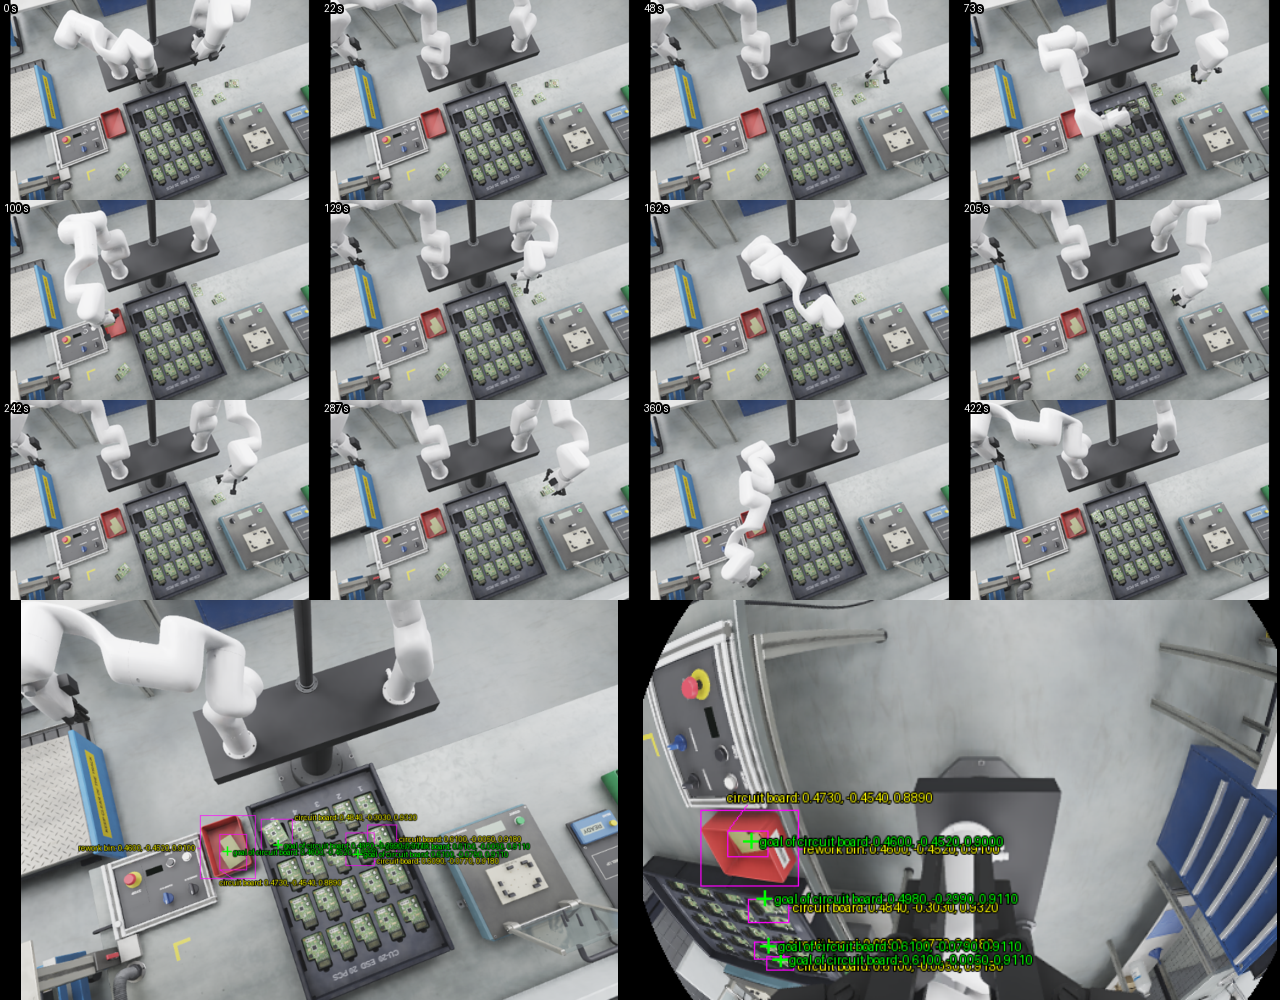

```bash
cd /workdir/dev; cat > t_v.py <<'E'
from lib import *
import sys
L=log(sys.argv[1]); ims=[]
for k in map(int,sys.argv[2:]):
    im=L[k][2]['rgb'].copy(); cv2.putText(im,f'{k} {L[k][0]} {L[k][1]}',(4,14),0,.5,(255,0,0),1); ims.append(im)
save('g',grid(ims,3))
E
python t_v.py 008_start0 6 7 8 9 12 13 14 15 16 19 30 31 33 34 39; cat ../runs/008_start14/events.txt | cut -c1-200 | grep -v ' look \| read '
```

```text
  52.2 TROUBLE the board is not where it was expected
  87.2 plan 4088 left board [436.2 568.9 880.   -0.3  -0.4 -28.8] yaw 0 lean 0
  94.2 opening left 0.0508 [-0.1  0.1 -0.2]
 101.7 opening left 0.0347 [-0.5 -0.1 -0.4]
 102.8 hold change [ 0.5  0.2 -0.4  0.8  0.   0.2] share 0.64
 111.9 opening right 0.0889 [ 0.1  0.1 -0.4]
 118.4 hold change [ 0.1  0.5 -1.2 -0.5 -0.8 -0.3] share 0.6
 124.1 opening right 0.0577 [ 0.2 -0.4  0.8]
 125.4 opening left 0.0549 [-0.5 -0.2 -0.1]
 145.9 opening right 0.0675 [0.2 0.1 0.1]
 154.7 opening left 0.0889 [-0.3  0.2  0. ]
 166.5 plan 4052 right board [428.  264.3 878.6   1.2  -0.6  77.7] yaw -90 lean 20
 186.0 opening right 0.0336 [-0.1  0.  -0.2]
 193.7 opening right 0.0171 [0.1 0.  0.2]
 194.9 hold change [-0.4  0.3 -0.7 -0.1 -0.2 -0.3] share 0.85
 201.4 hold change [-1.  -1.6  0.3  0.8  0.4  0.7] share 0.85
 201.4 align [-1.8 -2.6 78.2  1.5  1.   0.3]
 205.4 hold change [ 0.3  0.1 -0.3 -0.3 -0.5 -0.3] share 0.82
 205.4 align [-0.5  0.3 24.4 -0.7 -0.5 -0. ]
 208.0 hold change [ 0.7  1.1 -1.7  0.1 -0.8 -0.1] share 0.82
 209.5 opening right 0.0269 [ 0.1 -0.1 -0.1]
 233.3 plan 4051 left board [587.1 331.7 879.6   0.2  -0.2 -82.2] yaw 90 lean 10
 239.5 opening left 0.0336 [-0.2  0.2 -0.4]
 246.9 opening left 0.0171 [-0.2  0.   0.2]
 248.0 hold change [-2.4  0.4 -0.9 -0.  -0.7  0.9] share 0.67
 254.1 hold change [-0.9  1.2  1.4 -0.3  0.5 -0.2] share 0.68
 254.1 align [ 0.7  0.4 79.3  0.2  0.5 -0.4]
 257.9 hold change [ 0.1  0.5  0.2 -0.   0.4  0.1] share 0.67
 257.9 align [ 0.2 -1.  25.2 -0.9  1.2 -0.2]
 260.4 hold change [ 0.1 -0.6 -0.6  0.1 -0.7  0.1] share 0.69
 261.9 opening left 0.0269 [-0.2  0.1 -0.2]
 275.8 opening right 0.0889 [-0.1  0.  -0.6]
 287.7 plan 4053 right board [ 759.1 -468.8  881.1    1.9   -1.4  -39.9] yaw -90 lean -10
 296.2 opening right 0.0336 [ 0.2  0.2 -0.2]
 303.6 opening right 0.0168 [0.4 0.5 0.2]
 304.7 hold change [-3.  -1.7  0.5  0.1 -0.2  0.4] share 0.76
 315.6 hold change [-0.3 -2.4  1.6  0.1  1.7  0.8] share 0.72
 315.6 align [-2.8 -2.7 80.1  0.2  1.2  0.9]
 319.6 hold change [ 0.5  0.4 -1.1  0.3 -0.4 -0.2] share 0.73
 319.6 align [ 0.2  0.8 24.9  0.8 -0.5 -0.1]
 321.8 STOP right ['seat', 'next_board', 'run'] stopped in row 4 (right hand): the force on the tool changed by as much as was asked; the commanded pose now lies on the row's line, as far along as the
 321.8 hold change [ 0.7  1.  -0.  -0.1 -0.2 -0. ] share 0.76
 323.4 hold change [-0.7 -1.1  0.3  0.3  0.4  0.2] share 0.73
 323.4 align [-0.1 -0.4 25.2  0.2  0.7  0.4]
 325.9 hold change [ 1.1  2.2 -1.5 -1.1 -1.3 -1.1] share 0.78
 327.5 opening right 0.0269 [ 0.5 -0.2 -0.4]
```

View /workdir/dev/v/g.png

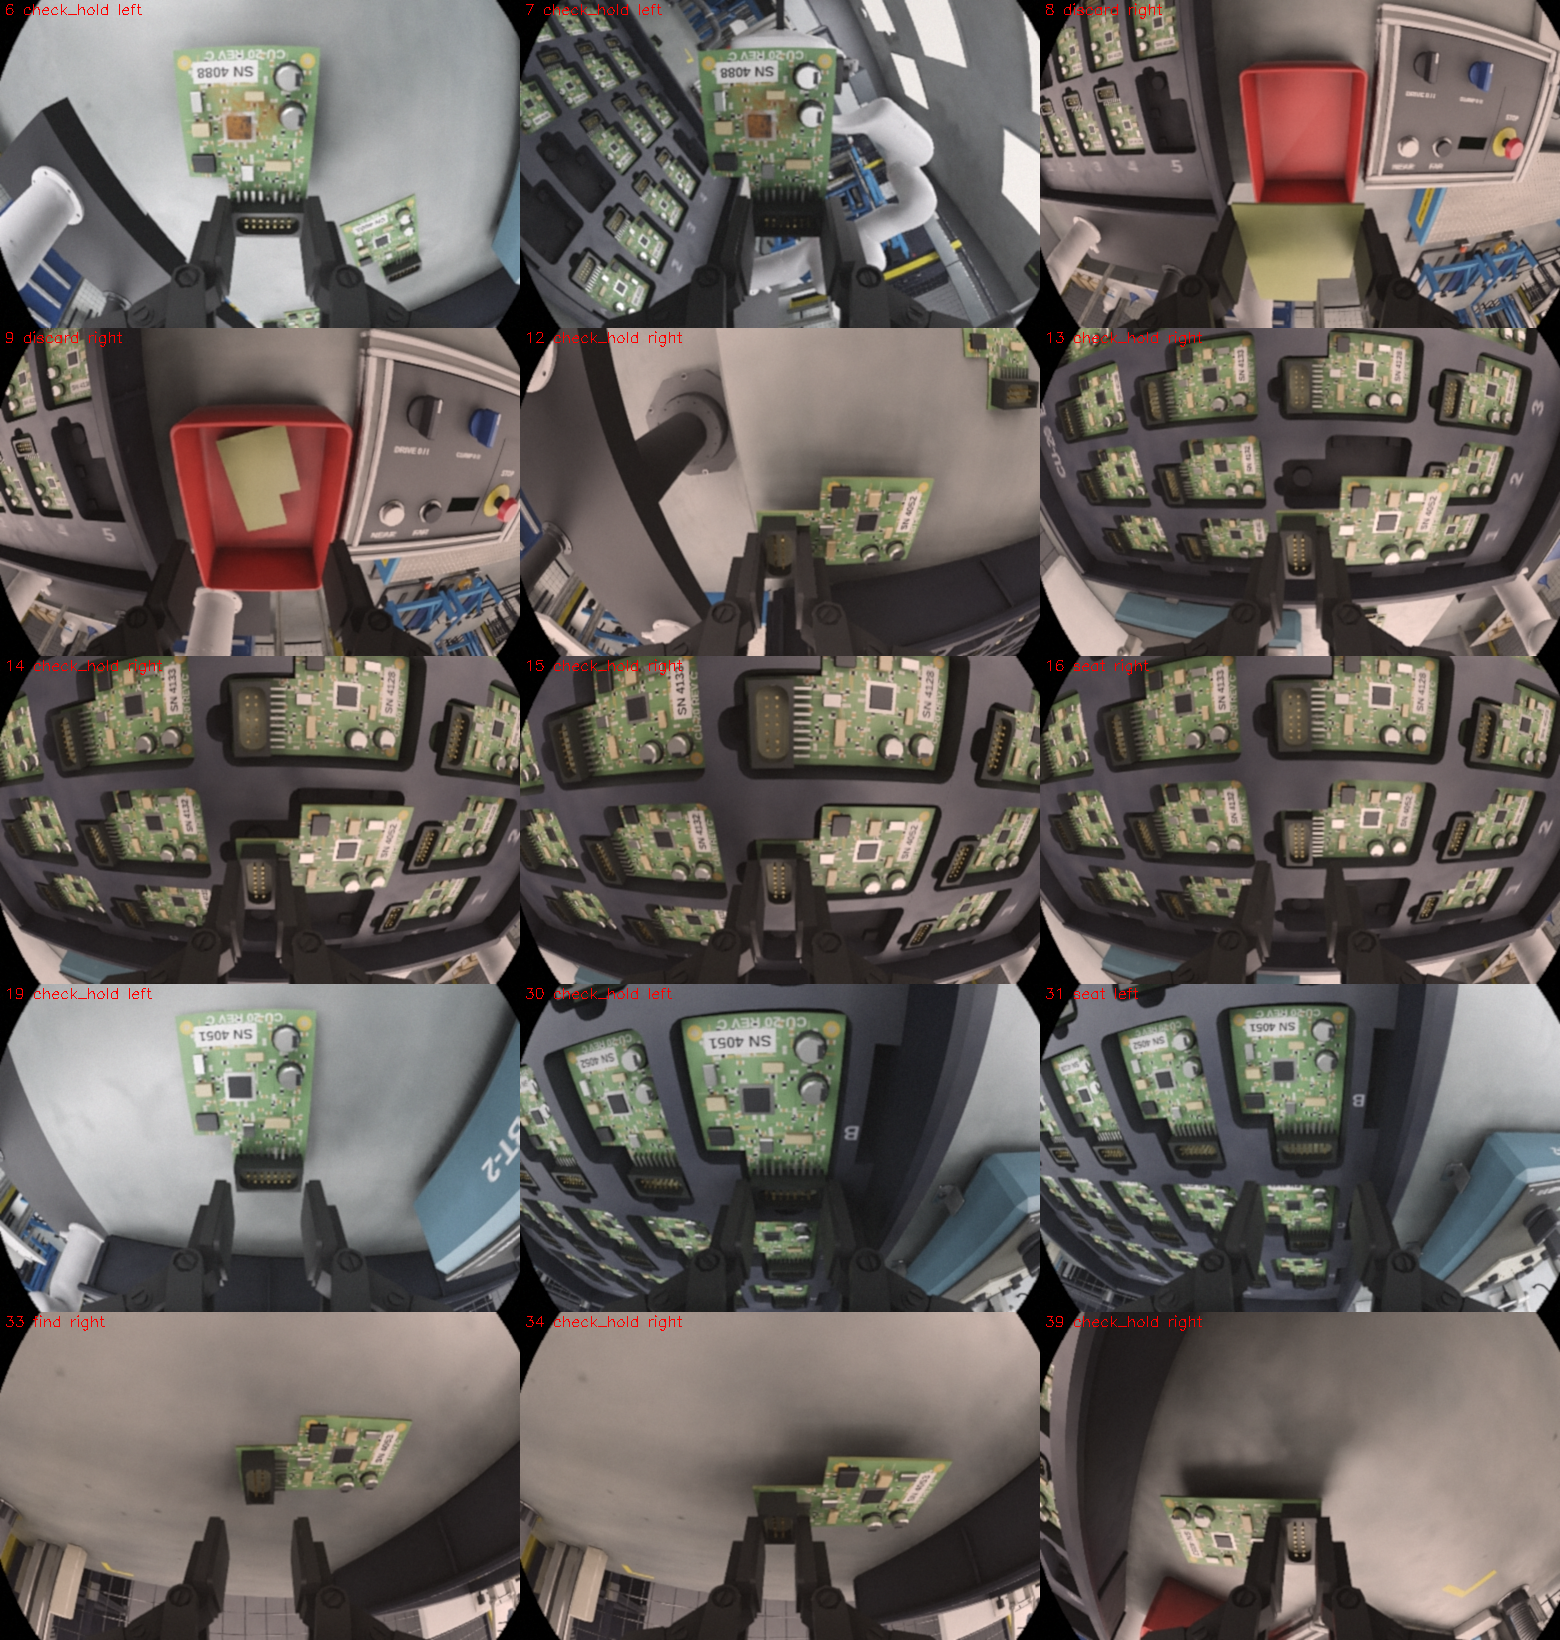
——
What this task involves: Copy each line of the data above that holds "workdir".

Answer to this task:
cd /workdir/dev; cat > t_v.py <<'E'
View /workdir/dev/v/g.png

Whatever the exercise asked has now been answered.